— Постарайся воздержаться от безрассудства, — предупредил он. — Я вернусь, как только смогу.
Дионисий кивнул и проводил его взглядом до калитки.
В последний момент, прежде чем исчезнуть в проеме, Филист обернулся:
— Послушай… та, что ты видел… увы, не думаю, что это была Арета… Думаю, речь идет о бедняжке, обитающей на здешнем полузаброшенном кладбище. Это дикое создание, несчастная девочка, оставшаяся в детстве без родителей и выросшая на кладбище. Местные жители считают ее призраком, потому что она появляется и исчезает, словно дух, и, подобно пауку, умеет взбираться по отвесной скале. Ты же знаешь, как суеверны сикулы… Береги себя.
Дионисий спустился к источнику на дне пропасти десять дней спустя. Ему наконец представилась возможность окунуться в его чистейшие воды, вдохнуть аромат цветов, ощутить ласковое прикосновение солнца, ветер в волосах, он почувствовал, словно возрождается к жизни. Место было ослепительно прекрасным и заповедным. Со всех сторон его окружали отвесные скалы.
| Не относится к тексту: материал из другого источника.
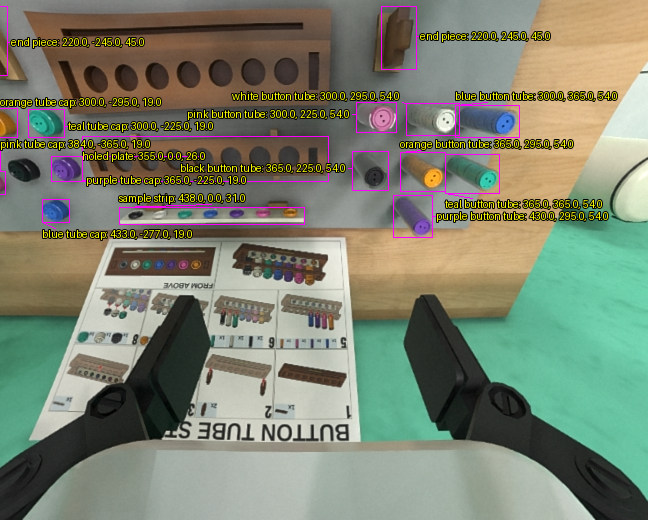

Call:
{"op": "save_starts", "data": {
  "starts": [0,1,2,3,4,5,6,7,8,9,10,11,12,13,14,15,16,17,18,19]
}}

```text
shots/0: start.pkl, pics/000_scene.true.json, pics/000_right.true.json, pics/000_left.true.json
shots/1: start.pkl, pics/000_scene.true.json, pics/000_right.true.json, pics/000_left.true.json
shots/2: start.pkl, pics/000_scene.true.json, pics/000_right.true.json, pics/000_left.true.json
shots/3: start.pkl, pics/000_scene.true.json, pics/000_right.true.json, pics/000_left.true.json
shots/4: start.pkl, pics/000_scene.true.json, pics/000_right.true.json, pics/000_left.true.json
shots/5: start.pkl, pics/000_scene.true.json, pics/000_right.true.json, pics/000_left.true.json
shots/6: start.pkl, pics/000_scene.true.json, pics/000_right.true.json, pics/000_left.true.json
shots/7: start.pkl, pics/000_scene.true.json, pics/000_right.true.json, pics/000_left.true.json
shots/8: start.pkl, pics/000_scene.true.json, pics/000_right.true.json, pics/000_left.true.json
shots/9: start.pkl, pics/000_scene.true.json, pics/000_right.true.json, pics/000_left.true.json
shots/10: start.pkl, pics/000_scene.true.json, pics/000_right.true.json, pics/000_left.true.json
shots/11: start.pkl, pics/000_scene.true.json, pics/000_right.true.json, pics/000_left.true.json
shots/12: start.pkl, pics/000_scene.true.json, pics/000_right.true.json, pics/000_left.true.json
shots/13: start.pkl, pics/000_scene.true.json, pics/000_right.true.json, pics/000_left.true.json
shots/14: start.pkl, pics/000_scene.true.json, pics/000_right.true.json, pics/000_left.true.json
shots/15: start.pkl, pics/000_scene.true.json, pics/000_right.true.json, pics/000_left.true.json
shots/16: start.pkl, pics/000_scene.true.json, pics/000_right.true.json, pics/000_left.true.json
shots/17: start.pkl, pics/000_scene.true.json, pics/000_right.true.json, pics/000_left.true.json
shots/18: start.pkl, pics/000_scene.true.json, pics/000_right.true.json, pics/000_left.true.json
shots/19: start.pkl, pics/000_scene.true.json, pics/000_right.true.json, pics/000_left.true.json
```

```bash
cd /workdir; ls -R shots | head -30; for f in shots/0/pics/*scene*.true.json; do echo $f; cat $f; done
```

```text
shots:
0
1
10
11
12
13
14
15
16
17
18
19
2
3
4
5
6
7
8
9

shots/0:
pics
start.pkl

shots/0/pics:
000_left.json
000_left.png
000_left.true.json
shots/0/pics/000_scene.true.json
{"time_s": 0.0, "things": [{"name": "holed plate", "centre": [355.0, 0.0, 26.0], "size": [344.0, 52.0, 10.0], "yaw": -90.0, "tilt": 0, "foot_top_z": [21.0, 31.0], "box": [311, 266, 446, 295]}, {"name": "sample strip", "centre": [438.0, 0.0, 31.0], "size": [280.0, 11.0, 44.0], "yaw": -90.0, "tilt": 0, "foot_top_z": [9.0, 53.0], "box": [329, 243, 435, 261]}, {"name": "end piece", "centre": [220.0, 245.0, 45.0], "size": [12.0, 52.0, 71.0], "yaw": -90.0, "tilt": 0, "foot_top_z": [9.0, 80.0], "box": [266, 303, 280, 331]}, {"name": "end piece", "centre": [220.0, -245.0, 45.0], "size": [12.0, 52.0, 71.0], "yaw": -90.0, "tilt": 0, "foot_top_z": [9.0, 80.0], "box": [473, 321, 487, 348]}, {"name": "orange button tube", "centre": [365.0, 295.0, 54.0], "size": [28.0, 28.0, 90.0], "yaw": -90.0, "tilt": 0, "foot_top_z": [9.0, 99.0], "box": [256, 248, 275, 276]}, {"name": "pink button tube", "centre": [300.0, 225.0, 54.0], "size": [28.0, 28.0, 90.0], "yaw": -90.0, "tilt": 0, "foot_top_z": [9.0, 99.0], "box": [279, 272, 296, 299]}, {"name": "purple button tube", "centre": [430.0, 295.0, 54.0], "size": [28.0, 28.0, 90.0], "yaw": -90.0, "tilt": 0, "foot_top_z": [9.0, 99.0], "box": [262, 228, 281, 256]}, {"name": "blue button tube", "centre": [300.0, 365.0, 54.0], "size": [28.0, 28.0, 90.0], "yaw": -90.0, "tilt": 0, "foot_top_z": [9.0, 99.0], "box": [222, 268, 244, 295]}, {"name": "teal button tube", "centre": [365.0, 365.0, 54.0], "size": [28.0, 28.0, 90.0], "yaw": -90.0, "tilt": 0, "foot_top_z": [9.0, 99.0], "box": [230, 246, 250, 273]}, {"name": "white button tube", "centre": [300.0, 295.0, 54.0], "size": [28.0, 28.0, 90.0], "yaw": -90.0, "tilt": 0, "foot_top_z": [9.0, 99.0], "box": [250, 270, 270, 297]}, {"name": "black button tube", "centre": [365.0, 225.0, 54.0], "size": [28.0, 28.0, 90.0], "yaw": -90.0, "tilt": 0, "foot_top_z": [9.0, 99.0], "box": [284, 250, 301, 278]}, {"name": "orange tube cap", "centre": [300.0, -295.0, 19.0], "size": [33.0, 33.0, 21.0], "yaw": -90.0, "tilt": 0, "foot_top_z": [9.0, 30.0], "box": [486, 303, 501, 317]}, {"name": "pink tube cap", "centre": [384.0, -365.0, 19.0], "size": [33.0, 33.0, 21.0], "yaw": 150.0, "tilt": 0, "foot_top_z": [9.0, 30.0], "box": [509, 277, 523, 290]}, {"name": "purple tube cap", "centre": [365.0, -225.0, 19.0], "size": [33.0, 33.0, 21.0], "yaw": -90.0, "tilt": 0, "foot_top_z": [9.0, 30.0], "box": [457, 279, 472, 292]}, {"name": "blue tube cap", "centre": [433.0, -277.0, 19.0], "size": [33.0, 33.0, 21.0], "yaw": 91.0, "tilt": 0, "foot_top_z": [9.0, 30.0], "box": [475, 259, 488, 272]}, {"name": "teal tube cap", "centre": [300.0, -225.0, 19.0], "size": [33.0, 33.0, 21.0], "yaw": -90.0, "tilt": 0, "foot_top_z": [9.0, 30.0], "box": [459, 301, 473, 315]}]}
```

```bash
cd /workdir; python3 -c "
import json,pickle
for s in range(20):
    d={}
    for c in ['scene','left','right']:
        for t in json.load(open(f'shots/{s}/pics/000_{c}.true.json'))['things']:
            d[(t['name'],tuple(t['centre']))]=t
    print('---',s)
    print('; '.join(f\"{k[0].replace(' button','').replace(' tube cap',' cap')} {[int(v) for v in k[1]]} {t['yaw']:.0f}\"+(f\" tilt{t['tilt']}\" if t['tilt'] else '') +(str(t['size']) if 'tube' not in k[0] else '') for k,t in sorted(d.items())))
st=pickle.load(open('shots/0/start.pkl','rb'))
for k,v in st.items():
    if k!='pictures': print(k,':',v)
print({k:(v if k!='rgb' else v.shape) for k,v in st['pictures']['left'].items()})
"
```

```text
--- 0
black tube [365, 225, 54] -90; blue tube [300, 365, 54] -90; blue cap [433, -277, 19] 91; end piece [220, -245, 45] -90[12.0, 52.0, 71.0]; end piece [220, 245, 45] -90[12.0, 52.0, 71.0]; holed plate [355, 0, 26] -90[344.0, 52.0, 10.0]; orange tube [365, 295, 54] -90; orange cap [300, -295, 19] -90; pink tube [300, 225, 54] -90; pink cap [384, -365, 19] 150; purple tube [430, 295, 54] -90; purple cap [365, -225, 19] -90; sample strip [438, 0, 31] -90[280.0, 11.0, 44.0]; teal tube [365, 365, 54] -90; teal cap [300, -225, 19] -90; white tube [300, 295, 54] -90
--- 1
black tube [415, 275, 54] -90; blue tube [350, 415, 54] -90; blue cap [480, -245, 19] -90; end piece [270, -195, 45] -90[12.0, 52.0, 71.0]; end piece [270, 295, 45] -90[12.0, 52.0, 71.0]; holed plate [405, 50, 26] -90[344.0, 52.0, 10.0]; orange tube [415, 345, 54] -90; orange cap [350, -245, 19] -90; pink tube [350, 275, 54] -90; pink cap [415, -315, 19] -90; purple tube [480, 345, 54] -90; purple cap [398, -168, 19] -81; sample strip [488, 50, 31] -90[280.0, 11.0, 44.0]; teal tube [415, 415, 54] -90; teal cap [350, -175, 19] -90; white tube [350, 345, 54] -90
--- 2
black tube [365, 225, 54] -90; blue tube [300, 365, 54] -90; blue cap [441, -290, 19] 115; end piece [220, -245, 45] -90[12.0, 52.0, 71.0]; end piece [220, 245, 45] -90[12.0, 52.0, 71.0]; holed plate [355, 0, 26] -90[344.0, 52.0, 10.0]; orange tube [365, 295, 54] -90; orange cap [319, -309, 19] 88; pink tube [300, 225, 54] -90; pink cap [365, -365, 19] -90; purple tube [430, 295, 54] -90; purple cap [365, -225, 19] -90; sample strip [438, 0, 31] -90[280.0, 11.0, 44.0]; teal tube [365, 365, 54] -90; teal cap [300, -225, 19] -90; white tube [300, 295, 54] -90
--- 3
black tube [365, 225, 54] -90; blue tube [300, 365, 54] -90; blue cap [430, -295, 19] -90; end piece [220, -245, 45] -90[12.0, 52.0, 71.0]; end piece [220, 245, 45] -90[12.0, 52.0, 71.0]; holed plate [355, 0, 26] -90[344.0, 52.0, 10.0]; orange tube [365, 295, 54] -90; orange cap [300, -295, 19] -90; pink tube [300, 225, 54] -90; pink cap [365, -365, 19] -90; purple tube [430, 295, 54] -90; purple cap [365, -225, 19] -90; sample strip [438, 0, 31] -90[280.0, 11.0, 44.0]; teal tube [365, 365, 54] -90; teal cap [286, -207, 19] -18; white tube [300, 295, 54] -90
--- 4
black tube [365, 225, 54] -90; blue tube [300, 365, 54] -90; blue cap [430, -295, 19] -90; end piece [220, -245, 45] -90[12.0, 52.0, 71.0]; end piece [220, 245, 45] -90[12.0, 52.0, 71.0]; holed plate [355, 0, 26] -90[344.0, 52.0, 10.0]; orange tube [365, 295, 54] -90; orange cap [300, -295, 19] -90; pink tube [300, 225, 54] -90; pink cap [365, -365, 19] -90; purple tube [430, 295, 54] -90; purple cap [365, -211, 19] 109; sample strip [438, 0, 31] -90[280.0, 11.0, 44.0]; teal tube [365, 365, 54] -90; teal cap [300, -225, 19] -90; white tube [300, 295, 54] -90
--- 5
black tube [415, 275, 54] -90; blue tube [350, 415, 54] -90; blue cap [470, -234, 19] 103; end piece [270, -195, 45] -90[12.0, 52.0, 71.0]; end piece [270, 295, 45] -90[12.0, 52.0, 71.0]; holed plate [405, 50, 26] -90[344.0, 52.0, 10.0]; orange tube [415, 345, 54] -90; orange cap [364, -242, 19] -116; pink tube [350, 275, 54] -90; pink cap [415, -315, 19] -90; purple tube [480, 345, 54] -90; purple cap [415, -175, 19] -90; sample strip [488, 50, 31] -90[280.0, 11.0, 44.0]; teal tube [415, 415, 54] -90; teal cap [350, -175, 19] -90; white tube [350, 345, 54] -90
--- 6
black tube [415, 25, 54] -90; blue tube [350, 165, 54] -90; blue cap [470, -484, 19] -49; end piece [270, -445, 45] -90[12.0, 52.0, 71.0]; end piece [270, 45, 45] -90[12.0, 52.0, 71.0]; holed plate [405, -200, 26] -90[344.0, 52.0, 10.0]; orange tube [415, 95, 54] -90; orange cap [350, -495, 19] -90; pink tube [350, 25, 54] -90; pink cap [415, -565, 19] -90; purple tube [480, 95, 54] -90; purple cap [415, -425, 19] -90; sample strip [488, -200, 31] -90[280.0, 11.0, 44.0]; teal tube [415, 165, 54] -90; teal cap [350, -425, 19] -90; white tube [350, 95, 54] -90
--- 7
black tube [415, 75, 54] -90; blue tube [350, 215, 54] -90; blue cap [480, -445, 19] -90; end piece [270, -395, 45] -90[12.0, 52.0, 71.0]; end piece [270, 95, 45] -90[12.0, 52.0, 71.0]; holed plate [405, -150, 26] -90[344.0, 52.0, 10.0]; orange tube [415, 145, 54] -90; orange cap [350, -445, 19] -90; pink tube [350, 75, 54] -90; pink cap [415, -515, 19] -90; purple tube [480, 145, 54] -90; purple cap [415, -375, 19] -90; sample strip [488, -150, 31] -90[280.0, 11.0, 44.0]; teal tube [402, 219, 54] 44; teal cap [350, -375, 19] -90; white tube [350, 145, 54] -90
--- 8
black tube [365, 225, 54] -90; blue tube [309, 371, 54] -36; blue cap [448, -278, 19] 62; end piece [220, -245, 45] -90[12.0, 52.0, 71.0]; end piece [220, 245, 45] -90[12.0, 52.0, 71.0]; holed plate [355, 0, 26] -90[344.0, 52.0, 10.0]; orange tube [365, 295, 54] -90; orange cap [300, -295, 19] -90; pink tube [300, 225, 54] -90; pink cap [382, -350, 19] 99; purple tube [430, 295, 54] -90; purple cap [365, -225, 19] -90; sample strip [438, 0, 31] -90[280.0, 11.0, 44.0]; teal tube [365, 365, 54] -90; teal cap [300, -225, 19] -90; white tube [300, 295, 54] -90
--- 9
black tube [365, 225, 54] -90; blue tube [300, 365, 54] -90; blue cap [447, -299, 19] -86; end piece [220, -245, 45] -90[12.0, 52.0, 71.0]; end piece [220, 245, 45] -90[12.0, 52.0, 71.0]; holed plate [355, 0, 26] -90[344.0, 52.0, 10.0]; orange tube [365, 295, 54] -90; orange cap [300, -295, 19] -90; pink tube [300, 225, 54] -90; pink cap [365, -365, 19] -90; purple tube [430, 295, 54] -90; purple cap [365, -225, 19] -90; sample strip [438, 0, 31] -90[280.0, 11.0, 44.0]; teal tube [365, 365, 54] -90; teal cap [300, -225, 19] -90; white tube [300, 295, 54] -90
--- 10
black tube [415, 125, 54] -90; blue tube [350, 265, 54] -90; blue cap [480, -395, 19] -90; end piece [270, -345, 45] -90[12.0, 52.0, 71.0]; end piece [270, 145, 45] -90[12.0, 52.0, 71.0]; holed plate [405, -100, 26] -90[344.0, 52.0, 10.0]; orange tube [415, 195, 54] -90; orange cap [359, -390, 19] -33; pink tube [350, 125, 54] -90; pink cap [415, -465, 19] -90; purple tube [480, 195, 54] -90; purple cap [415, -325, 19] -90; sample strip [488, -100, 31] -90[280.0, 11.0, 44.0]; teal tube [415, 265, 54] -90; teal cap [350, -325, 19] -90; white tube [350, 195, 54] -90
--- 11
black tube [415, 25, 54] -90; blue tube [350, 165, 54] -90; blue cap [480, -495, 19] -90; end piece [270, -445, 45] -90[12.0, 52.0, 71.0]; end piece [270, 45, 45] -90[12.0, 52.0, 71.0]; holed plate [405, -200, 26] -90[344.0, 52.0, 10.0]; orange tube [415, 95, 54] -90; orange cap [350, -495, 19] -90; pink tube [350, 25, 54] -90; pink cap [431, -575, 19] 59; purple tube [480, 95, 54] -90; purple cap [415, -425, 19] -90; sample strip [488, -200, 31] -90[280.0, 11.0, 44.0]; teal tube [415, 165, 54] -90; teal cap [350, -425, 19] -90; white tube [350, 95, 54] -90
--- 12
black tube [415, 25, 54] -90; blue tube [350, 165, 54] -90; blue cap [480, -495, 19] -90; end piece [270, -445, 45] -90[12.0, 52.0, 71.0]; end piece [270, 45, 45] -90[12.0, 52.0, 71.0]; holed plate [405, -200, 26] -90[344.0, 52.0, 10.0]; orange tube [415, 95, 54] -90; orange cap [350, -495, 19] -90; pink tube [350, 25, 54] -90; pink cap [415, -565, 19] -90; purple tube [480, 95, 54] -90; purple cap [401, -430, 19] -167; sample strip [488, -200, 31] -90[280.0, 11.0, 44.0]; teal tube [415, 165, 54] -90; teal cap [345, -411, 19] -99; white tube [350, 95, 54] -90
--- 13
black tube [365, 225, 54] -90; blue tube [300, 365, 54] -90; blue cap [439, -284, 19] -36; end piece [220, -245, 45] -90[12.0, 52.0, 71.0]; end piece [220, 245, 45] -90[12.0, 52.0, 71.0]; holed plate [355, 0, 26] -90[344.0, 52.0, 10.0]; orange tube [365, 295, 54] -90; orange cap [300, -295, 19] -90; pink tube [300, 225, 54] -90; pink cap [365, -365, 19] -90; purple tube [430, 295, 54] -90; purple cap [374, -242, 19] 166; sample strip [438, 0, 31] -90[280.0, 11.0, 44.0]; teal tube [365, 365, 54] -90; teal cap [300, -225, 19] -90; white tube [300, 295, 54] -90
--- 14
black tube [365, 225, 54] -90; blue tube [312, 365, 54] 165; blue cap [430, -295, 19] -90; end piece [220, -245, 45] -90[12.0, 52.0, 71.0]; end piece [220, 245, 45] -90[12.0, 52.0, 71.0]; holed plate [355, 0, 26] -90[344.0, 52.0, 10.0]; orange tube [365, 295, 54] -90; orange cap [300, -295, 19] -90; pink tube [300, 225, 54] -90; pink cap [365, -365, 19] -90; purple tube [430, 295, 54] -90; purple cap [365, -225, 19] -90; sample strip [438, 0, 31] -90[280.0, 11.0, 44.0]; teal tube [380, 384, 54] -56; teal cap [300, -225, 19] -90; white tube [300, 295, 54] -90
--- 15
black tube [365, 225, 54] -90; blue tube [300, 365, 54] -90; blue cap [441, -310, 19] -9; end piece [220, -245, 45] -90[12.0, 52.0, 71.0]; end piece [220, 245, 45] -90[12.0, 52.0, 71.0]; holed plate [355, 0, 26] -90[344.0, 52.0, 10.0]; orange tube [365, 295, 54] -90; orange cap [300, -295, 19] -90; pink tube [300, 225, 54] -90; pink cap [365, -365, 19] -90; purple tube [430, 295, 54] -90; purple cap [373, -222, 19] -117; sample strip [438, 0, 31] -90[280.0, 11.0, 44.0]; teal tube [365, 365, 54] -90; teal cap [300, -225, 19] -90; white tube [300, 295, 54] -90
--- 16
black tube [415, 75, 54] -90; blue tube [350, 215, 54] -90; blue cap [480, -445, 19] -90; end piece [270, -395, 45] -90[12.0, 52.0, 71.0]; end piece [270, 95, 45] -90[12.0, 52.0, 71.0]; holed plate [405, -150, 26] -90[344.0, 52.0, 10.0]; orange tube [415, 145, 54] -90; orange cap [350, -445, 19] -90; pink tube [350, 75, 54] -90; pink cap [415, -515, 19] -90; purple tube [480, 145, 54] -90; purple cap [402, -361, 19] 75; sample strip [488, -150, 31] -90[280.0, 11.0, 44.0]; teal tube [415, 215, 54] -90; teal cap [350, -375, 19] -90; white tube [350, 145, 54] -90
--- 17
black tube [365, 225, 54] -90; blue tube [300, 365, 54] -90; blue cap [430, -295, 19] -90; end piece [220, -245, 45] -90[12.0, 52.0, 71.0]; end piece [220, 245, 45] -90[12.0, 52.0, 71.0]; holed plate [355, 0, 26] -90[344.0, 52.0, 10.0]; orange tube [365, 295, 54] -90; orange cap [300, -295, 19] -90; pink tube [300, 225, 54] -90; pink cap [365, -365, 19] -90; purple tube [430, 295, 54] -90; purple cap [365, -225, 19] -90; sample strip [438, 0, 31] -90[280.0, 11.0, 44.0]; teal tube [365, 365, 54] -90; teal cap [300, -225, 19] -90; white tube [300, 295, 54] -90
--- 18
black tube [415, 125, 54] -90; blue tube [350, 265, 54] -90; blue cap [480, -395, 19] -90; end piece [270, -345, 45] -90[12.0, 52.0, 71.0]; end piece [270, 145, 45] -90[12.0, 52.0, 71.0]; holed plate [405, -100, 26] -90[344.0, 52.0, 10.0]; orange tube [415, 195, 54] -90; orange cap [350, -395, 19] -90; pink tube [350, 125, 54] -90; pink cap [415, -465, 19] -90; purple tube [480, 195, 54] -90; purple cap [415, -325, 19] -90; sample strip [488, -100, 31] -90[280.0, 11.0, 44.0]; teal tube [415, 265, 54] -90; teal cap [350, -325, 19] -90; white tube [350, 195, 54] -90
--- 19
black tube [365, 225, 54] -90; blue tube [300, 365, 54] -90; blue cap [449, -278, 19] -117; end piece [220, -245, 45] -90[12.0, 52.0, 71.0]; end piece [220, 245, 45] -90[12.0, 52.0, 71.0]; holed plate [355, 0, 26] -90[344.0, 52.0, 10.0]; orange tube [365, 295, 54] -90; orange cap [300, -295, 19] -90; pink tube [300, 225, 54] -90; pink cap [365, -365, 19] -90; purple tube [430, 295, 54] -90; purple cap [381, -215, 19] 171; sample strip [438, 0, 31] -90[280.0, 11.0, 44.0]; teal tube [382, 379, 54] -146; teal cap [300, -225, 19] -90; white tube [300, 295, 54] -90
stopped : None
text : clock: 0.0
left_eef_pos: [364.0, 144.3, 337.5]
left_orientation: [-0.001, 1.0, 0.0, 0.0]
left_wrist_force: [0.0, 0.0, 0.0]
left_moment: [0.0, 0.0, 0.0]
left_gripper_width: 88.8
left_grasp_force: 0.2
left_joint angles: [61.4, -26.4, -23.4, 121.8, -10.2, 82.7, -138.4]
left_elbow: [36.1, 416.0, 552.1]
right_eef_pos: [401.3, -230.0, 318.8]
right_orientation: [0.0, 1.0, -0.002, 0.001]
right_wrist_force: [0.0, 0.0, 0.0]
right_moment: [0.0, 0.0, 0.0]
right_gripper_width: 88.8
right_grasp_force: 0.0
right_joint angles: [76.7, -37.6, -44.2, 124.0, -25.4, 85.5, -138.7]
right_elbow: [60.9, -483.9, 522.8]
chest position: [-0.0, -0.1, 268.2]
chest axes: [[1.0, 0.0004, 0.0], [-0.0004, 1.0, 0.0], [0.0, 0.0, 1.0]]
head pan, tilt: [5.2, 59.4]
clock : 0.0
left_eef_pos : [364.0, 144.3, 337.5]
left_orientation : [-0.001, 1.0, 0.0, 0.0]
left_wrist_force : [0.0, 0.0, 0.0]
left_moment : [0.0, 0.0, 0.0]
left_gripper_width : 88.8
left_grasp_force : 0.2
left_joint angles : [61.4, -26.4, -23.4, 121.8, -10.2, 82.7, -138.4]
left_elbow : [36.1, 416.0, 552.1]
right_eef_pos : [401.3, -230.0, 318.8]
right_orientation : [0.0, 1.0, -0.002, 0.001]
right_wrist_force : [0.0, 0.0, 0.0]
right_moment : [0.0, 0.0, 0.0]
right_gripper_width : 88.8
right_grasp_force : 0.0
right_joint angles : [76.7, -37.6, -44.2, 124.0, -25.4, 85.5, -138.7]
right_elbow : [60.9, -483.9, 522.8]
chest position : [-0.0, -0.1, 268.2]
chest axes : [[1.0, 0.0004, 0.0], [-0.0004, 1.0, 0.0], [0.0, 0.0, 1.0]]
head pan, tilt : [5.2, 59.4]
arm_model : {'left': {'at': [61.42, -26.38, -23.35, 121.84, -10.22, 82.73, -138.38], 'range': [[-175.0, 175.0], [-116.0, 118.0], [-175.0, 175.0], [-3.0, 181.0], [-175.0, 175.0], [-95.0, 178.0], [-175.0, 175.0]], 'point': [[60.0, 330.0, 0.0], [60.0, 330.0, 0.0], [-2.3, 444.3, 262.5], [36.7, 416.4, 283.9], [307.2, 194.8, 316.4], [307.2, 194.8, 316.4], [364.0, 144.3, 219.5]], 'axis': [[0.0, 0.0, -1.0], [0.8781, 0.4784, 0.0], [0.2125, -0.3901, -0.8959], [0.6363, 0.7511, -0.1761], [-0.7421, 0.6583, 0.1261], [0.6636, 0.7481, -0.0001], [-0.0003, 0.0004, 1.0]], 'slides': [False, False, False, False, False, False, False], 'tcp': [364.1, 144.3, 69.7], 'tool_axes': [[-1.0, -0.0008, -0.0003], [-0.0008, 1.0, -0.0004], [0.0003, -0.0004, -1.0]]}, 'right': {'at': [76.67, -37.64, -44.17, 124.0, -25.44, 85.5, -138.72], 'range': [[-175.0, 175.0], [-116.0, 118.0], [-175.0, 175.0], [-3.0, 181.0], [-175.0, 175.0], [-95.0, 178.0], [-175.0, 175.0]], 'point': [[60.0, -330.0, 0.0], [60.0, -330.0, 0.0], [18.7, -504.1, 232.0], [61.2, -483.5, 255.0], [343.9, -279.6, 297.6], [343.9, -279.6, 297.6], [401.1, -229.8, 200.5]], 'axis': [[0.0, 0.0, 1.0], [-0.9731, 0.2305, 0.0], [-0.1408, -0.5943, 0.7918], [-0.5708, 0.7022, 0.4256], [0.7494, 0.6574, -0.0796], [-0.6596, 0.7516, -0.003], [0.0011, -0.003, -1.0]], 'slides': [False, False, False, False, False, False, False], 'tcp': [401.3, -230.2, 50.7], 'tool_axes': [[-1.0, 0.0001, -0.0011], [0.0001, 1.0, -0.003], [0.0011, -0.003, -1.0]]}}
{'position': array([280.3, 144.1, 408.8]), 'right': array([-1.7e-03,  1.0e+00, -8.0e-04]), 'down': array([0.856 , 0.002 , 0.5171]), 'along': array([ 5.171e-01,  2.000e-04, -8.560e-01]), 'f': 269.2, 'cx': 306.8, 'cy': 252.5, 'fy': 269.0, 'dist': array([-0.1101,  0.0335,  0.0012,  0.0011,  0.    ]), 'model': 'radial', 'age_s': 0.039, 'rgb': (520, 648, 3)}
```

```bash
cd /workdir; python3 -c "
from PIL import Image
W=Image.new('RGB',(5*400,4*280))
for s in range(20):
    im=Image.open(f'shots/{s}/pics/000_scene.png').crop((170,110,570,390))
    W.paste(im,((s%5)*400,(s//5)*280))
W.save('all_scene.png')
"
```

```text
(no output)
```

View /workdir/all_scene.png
Скрытность и уединенность здесь обеспечивались также очень строгими религиозными канонами, регламентирующими посещение долины Кианы, ограничивая его лишь днями ежегодных празднеств в конце лета. На берегу ручья рос огромный платан, простиравший свои ветви почти до самой поверхности воды. Некоторые из них были столь велики, что сами казались целыми деревьями, а среди листвы во-множестве виднелись гнезда птиц. Лишь их пение, смешанное с шелестом цикад, раздавалось среди отвесных склонов, поросших белым дроком, в этом зачарованном саду, скрытом от мира, словно маленький Элизиум[19].
Дионисий почувствовал, как жизнь снова течет по его жилам, а мускулы наполняются силой, и подумал, что, быть может, это чудодейственные свойства источника возвращают ее ему. Он лег на берегу, на горячем песке, чтобы обсохнуть на солнце, и предался воспоминаниям. Ему казалось, что в пении соловья он узнает мелодию серенады, что звучала в городе, как будто поминовение о его жене в ту трагическую ночь, когда его, потерявшего сознание от боли, тайно вывезли из Сиракуз, словно преступника…
Если бы только Арета могла на мгновение оказаться рядом с ним… Если бы только, подобно Орфею, он обладал даром поэта и мог тронуть душу суровой Персефоны и та позволила его любимой выйти на поверхность земли, на миг возникнуть из хрустального озера в лучах солнца — о боги, лишь на миг!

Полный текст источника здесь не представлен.